Потом с горечью, почти со страстью она продолжала:
— О, я найду силы на это. Я так хочу, я так хочу, — повторила она. И наконец воскликнула:
— О, какая это жалкая жизнь!..
Испуская этот крик, она взглянула на небо совсем не таким взором, каким смотрела в первые минуты этой прогулки. Светлый отблеск месяца озарил на прекрасном лице гнев, мятеж против невозмутимой бесстрастности звезд, гор, всей природы. Затем обе подруги снова, но уже молча, стали прогуливаться среди все резче вырисовывавшихся пальм и алоэ, между клумб с благоухающими розами, мимо сонных громад апельсинов. Эли, придавленная своим тяжким решением о самоотречении, ее подруга — повторяя шепотом:
— Я ее спасу… хотя бы даже против ее воли.
III. Угрызения совести
Господин де Корансез был вовсе не таким человеком, который мог бы пренебречь хоть одной маленькой деталью, полезной для достижения раз намеченной цели.
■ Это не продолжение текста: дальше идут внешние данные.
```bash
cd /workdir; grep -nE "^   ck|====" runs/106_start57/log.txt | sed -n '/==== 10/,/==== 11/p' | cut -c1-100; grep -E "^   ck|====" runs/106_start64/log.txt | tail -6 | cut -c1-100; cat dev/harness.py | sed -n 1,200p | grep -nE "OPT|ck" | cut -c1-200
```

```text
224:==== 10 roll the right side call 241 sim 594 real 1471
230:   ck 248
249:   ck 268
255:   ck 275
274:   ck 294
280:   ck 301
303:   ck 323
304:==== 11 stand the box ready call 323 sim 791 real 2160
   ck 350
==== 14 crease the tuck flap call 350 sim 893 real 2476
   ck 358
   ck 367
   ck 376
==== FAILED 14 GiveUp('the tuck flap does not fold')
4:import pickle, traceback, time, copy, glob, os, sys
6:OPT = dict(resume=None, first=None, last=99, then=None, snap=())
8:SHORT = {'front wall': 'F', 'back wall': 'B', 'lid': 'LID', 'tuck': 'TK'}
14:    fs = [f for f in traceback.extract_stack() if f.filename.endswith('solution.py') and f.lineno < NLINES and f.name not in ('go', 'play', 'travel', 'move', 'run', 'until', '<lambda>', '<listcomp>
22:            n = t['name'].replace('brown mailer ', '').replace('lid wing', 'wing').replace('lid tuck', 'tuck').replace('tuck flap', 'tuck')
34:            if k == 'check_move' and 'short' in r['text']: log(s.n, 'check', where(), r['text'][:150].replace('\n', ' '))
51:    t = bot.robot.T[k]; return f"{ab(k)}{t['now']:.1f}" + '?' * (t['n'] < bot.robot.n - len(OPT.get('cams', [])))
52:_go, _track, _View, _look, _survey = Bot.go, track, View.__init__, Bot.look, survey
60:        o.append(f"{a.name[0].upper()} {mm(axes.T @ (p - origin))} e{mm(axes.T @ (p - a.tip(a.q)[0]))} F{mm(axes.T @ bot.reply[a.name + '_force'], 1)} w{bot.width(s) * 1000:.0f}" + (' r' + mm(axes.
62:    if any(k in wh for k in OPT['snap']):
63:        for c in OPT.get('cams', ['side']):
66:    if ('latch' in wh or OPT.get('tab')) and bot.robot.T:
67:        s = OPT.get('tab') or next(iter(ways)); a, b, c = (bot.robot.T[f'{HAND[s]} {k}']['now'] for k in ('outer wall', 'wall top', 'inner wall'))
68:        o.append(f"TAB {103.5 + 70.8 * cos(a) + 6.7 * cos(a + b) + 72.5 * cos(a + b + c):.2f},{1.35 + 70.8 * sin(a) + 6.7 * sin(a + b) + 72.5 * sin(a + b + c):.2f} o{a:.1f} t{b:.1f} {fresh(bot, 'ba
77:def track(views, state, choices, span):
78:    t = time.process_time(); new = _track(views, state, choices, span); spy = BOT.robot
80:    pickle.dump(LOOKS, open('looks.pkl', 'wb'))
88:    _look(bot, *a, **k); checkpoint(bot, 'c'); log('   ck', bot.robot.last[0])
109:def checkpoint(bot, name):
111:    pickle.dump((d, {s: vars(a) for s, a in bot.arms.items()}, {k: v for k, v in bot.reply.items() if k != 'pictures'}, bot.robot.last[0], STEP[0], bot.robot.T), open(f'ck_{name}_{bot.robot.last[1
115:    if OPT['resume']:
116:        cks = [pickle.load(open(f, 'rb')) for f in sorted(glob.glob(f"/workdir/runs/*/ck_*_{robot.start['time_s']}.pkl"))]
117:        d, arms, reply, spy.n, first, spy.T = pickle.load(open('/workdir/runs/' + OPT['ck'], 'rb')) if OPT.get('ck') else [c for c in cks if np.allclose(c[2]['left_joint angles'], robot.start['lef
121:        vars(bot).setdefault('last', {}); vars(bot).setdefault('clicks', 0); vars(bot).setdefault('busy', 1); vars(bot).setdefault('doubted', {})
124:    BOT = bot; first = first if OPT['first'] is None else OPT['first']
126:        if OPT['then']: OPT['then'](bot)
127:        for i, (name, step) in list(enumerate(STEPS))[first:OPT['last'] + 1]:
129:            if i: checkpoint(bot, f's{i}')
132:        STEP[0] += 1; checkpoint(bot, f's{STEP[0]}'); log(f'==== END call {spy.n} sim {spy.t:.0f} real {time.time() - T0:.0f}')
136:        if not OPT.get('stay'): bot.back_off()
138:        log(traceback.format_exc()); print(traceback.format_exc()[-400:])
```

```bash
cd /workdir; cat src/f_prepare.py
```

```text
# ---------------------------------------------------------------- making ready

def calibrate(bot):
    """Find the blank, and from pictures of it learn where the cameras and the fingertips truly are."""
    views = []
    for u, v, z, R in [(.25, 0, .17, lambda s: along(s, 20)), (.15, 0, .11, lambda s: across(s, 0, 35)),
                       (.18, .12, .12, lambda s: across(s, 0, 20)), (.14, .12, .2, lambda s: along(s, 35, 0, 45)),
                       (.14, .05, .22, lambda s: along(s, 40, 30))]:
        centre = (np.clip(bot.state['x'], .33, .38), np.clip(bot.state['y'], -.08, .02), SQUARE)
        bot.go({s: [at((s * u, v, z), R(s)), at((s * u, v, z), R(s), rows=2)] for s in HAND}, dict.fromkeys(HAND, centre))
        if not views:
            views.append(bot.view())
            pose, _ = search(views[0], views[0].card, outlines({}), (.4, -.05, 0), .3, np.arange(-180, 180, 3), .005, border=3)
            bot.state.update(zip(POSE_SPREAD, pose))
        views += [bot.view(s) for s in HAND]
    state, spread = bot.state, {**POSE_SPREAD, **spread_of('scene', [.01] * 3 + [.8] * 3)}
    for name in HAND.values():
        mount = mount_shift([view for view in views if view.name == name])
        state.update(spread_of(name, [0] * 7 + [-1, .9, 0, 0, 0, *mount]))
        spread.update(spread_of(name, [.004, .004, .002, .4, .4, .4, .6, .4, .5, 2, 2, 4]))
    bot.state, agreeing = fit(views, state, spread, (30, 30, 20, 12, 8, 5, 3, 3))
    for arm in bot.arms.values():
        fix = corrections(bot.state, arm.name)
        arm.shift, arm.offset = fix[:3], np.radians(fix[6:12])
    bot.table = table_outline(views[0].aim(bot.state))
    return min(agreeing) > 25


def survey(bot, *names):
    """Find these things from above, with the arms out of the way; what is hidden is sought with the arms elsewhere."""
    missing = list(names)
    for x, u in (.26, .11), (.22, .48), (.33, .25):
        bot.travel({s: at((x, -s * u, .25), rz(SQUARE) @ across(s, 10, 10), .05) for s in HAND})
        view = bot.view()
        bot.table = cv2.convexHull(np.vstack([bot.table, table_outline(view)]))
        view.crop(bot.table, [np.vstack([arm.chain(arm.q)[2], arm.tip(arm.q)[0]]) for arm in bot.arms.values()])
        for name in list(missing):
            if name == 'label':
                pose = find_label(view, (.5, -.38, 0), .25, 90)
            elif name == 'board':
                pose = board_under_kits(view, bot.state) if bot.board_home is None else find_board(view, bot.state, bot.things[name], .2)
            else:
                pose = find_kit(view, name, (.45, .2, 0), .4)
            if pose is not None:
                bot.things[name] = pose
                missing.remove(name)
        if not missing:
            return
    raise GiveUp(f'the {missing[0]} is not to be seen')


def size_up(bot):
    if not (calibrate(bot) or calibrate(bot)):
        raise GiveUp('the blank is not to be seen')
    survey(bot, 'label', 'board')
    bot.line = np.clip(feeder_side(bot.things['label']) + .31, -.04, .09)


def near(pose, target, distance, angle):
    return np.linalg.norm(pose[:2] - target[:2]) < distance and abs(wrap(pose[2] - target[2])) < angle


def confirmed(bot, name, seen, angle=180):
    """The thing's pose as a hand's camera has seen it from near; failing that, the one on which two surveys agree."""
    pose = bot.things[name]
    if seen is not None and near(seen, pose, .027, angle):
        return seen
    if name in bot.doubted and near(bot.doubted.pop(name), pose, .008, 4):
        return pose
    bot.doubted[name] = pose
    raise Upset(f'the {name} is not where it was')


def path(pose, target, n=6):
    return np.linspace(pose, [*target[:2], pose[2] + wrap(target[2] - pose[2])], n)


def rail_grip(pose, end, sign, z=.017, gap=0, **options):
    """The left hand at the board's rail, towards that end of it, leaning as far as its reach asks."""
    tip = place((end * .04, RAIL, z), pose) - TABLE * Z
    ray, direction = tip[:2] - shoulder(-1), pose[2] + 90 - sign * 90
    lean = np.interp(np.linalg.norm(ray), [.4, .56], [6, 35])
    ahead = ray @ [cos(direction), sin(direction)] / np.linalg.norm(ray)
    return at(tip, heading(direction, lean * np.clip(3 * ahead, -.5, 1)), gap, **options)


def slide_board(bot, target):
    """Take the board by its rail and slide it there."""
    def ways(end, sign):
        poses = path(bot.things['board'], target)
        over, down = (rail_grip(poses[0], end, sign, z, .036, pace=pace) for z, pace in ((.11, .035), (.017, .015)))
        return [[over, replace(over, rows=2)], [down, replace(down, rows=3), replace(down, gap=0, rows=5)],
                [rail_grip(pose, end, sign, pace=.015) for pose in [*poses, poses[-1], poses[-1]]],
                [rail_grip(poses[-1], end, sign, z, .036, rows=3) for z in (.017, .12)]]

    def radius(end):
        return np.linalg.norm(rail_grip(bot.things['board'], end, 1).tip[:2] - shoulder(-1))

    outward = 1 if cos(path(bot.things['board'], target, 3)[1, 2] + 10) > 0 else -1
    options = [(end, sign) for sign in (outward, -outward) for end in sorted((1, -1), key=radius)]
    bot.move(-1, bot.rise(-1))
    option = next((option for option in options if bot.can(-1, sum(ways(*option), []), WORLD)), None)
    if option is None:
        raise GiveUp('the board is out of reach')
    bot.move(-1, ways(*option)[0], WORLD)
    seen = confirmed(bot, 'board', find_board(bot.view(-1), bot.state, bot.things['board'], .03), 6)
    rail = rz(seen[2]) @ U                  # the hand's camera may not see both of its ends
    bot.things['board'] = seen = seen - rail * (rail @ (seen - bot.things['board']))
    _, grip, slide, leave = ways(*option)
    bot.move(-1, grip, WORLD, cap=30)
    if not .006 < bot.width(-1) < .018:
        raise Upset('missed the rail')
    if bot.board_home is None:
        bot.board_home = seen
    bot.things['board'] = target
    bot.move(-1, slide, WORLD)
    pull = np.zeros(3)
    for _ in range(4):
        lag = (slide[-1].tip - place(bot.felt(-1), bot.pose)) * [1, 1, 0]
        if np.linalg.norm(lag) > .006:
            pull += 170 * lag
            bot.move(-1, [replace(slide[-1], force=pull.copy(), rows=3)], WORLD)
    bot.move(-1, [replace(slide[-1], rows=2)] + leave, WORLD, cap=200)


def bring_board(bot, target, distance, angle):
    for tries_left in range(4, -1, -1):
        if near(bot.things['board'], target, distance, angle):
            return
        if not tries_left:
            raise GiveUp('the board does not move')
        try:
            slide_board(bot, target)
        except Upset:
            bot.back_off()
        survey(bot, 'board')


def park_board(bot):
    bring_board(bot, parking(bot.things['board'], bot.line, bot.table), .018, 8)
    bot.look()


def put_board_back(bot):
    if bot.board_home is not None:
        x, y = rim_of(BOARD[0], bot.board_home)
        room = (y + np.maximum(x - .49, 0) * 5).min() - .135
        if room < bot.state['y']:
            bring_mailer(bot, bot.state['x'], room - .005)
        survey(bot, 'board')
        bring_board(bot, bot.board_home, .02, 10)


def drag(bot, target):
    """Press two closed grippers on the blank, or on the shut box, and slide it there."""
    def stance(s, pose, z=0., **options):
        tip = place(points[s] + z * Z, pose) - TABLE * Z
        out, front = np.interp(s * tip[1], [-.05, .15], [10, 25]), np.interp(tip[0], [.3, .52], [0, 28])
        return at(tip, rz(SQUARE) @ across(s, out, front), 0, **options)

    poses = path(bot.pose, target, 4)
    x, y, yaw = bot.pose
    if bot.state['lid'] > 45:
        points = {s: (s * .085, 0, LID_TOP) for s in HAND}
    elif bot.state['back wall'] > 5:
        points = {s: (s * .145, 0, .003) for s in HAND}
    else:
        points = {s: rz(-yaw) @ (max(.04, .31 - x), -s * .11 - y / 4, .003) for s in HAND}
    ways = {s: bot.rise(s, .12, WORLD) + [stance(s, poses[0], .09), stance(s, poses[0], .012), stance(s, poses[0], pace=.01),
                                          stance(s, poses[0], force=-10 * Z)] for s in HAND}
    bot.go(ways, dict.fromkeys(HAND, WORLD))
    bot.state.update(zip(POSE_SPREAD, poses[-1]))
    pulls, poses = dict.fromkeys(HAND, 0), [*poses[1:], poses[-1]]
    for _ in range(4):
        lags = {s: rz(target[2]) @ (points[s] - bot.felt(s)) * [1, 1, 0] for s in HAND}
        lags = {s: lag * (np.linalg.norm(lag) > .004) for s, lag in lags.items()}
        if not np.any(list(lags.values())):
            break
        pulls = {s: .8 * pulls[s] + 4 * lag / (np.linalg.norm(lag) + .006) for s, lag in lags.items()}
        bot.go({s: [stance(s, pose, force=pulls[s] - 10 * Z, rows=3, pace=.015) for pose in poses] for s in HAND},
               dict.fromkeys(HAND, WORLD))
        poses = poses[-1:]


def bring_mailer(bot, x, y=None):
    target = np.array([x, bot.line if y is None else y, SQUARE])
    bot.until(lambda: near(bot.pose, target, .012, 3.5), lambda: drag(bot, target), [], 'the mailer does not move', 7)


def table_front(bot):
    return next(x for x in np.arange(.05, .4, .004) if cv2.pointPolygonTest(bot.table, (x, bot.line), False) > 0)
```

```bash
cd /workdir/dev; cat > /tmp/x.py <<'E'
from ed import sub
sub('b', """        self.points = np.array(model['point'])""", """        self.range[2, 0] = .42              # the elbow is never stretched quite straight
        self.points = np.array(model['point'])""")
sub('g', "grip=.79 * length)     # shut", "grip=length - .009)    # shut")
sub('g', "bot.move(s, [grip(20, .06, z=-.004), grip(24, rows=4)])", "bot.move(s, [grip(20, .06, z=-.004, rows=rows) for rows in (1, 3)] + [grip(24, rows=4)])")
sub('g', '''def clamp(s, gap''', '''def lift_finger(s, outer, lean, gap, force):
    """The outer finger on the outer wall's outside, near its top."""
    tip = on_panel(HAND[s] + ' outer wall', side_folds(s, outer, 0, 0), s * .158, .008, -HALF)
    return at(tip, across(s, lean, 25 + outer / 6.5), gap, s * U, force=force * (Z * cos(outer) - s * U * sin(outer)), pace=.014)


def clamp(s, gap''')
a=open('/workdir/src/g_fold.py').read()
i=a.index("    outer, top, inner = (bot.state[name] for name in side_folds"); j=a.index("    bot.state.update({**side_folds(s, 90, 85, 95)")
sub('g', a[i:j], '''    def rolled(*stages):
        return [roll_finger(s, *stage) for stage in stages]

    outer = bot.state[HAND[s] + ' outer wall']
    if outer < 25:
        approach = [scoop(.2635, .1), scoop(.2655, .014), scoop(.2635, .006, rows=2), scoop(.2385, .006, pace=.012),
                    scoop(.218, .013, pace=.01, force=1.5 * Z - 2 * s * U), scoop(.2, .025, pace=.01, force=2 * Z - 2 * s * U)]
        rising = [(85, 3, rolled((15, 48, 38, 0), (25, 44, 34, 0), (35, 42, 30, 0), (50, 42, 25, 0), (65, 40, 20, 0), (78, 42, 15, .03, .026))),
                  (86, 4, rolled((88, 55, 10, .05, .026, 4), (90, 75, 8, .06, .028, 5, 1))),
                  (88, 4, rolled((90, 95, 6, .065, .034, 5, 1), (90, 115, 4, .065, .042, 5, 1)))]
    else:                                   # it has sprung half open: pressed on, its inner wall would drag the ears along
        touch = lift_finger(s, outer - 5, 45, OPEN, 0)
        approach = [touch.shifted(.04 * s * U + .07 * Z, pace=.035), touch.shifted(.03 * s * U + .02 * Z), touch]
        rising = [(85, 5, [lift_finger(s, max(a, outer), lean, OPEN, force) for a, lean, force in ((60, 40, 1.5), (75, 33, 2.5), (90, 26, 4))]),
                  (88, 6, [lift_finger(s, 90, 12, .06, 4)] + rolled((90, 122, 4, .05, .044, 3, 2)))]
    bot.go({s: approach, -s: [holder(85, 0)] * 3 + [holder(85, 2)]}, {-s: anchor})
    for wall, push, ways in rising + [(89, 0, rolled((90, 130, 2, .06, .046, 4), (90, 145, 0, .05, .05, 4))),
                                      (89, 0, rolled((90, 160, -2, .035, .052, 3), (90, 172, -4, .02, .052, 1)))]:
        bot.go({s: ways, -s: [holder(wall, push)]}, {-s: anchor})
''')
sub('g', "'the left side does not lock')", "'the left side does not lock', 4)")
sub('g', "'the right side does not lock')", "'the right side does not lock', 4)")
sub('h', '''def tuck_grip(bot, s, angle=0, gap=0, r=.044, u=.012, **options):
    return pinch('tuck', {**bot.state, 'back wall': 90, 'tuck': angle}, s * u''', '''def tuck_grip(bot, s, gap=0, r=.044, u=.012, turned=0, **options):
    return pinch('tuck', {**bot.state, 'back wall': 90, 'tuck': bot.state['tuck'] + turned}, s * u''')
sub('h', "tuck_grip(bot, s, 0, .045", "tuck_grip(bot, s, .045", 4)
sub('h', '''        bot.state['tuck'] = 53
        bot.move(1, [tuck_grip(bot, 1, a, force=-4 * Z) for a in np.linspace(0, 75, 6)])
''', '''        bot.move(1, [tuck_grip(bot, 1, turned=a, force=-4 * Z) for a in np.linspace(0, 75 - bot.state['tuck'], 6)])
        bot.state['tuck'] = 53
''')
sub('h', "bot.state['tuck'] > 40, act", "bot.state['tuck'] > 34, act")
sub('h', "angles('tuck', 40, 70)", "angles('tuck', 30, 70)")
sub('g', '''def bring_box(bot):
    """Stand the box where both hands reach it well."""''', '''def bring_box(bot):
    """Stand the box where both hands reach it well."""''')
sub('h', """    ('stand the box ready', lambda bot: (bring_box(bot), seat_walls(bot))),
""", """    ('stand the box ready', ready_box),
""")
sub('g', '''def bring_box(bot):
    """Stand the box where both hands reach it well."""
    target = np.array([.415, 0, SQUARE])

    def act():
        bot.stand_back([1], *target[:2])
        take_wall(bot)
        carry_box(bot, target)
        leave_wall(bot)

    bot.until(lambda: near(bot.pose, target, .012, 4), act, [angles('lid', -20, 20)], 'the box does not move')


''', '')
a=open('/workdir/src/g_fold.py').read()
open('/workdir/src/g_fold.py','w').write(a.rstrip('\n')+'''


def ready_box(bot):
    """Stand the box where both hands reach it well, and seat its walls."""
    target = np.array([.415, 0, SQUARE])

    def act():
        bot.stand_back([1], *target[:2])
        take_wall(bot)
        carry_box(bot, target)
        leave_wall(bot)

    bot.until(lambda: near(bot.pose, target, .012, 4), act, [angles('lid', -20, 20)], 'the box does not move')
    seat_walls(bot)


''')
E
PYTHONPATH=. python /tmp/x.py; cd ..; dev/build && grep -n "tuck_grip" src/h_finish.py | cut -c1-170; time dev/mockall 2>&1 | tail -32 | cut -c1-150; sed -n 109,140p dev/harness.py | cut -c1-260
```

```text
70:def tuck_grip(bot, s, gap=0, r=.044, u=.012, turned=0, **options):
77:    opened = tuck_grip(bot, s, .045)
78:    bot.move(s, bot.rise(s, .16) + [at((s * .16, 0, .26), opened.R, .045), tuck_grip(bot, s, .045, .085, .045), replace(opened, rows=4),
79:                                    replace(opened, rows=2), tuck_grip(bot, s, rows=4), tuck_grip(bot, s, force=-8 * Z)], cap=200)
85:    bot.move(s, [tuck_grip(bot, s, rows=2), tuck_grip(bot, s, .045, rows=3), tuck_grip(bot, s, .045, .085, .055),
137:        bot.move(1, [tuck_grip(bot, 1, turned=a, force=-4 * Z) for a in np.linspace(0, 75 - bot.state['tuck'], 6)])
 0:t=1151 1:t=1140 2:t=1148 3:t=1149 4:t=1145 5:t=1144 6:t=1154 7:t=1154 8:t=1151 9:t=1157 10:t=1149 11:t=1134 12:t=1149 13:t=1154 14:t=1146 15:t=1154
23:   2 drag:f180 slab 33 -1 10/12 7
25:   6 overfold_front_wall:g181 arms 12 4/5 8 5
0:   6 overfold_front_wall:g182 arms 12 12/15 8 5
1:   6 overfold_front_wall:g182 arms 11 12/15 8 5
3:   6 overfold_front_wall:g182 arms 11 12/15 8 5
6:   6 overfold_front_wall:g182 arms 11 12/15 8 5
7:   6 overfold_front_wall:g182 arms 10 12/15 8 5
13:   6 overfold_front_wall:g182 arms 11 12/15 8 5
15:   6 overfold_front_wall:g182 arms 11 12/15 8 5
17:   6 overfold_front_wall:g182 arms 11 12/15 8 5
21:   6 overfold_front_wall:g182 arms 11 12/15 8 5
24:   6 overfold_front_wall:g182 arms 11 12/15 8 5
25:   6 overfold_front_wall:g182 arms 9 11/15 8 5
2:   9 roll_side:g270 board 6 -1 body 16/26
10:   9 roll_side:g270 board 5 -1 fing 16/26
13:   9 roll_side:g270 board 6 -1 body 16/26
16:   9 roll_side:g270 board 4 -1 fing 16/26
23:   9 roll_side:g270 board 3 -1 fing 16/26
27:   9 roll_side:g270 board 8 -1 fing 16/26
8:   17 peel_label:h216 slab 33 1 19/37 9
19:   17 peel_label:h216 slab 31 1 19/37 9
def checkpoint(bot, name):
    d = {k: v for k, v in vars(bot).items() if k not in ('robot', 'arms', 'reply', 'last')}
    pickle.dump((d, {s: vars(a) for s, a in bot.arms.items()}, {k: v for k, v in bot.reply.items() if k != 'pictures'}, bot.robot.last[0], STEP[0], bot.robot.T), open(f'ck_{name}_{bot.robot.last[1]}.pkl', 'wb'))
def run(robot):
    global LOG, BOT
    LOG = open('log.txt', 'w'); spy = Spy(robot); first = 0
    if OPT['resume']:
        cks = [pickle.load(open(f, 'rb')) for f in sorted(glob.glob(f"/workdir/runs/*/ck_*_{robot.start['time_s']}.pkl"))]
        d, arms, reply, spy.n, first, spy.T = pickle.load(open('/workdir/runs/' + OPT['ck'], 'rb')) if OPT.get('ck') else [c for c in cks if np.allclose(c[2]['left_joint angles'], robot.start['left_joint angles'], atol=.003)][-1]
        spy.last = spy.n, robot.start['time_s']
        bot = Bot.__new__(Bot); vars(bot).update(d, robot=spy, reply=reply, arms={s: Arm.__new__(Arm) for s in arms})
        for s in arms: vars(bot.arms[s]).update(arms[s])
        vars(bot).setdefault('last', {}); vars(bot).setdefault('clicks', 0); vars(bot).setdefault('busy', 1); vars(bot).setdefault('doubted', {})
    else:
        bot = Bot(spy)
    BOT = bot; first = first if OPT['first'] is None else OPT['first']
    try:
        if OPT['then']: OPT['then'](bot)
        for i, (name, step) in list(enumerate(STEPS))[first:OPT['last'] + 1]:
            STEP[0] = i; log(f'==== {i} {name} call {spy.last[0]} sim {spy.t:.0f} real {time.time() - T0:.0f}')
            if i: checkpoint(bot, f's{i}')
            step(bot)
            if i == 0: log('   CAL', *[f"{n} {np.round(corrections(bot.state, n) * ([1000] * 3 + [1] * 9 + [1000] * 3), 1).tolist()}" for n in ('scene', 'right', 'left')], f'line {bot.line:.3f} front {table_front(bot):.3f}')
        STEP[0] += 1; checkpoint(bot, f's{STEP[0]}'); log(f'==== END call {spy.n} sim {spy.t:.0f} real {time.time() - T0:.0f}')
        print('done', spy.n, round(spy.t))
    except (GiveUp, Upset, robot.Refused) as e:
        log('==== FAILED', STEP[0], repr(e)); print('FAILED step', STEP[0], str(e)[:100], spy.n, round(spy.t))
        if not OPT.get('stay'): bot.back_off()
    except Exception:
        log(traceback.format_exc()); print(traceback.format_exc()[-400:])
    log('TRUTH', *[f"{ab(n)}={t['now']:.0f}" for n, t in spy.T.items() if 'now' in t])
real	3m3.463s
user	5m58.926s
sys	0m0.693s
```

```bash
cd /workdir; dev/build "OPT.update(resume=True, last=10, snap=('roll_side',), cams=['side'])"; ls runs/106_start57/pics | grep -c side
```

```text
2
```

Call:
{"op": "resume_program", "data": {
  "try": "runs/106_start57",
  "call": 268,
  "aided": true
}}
Его отец-винодел говаривал про него: «Мариус?.. Не беспокойтесь за Мариуса: это тонкая бестия…»
В то самое время, когда баронесса Эли начинала свои горестные признания в пустынных аллеях сада Брионов, этот ловкий субъект снова отыскал Отфейля на вокзале, посадил его в вагон между Дикки Маршем и Шези и повел дело так искусно, что, еще не доезжая до Ниццы, под Болье, американец пригласил Пьера посетить завтра утром его яхту «Дженни», которая в то время стояла на якоре в Каннской бухте. А завтрашнее утро было для Корансеза последними часами, которые ему оставалось еще провести в Каннах перед отъездом якобы в Марсель и Барбентан, на самом же деле — в Италию.
Мисс Флуренс Марш обещала, что вслед за этим визитом на «Дженни» Отфейль будет приглашен на прогулку 13-го числа… Примет ли Пьер это приглашение? И, главным образом, согласится ли он быть свидетелем той таинственной церемонии, на которой венецианский аббат с громким именем дон Фортунато Лагумино изречет слова, навеки соединяющие миллионы покойного Франческо Бонаккорзи с сомнительной знатностью Корансезов?
Чтобы настроить должным образом своего старого товарища, провансальцу оставалось только это последнее утро. Но он не сомневался в успехе, и в половине десятого он пружинящей походкой подымался по кряжу, отделяющему Канны от залива Жуана, свежий и бодрый, как будто и не возвращался вчера из Монте-Карло на последнем поезде. На этом кряже, которому каннские жители дали громкое название Калифорнии, в одном из отелей с сотнями окон, глядящих на фруктовые рощи, поселился на зиму Пьер Отфейль.